Ich setze vorsichtig dagegen, dass nur durch Jesu Tod die komplette Fülle der Liebe Gottes verständlich und glaubhaft gemacht werden konnte. Und dann erzähle ich manchmal von der Begegnung mit einem frommen und gelehrten Moslem in Istanbul, der mir am Ende des Gespräches sagte, die Christen hätten das besondere Anliegen der Liebe, und die Muslime hätten das besondere Anliegen der Gerechtigkeit. Wenn beide sich gemeinsam anstrengen würden, ihre Anliegen in der Welt besser zur Geltung zu bringen, wäre der Welt geholfen.
Vor meiner vorletzten Türkeireise hat mir Friedel Pfeiffer, ein von mir sehr geschätzter Missionar unter deutschen Strafgefangenen, mit auf den Weg gegeben, ich solle meine Bibel mitnehmen und sie immer sichtbar neben mich auf den Tisch legen. Ich will ihn demnächst besuchen und ihm sagen, dass ich es nicht getan habe.
Ich will ihm auch sagen, warum. Die Muslime halten die Bibel für verfälscht und haben oft die gesamte Munition der modernen historisch-kritischen Forschung für Ihre Argumente im Kopf vorrätig. Aber dass Gott die Menschen liebt, das können und wollen sie nicht abstreiten, das gefällt Ihnen auch. Und dass er einen Menschen mit dem speziellen Auftrag in die Welt schickt, diese Liebe zu zeigen und zu erweisen, auch das gefällt ihm. Und dann ist es nicht weit, sich darüber zu unterhalten, dass dieser Mensch göttliche Eigenschaften hatte.

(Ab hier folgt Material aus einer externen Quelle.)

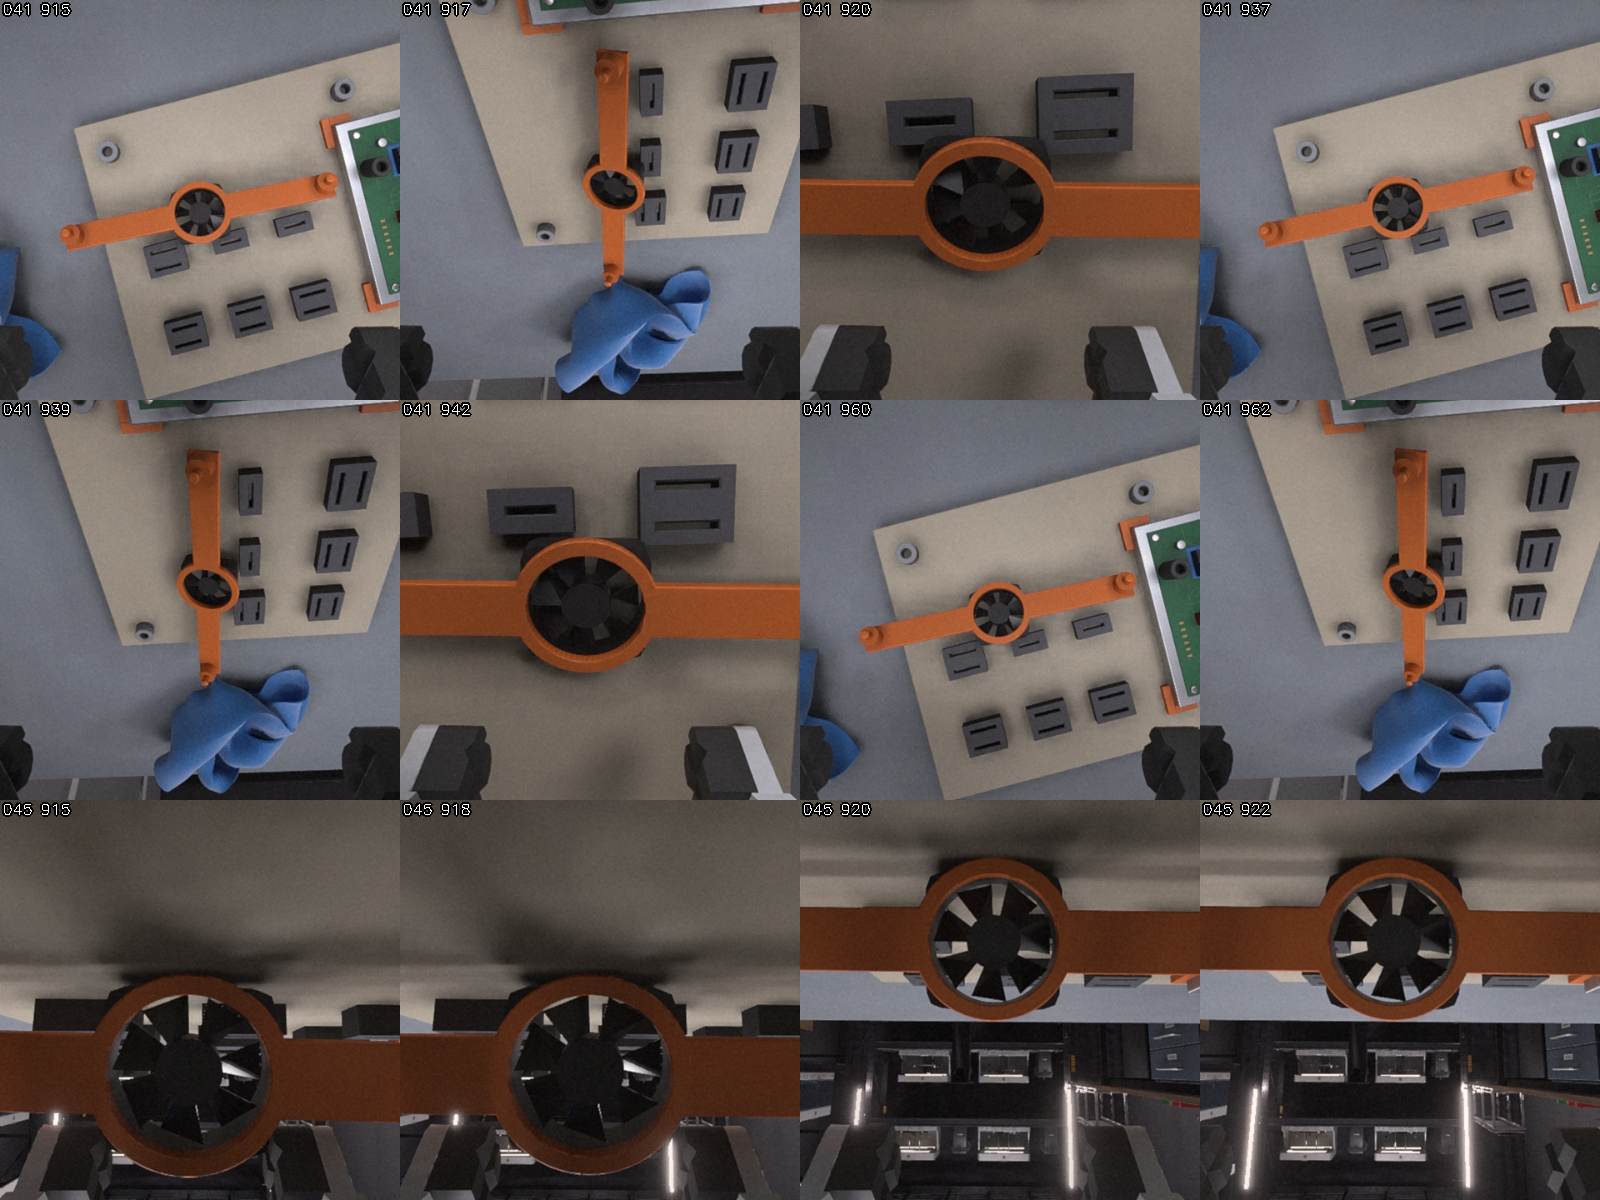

Das führt nicht zu einer Einigung bezüglich Jungfrauengeburt und Trinität. Aber es führt zu einem Verständnis dafür, dass die Christen eine warme und herzliche Sehnsucht nach der Zuwendung und Nähe Gottes haben.
Diese haben die Muslime auch, besonders wenn sie in der alten türkischen Tradition stehen, die immer wieder von großen Mystikern geprägt wurde. Am Ende übersetzt mir Cevat Gedichte des mittelalterlichen türkischen Mystikers Yunus Emre. Sie gefallen uns beiden. Es spricht viel dafür, dass zu Emres Zeiten noch viele christliche Klöster auf türkischem Boden existierten und dass man sich damals ausgetauscht hat. Von Mevlana Rumi, dem größten mittelalterlichen muslimischen Mystiker ist bekannt, dass er die Mönche in seiner Nachbarschaft gerne aufsuchte, um mit ihnen zu reden. Man sollte diesen Austausch fortsetzen. Menschen, die sich in ihrem Inneren auf Gott ausrichten wollen, haben sich immer etwas zu sagen.
Ob ein Moslem im Gespräch mit mir etwas von meinen Gedanken übernimmt, kann ich nicht beeinflussen. Aber was ich bewirken kann ist, dass er in meinen Worten und auch in meinem Auftreten und Verhalten ein wenig von der Liebe Gottes mitbekommt, so wie ich sie als Christ verstehe und erlebe. Dafür kann ich einen bescheidenen Beitrag leisten.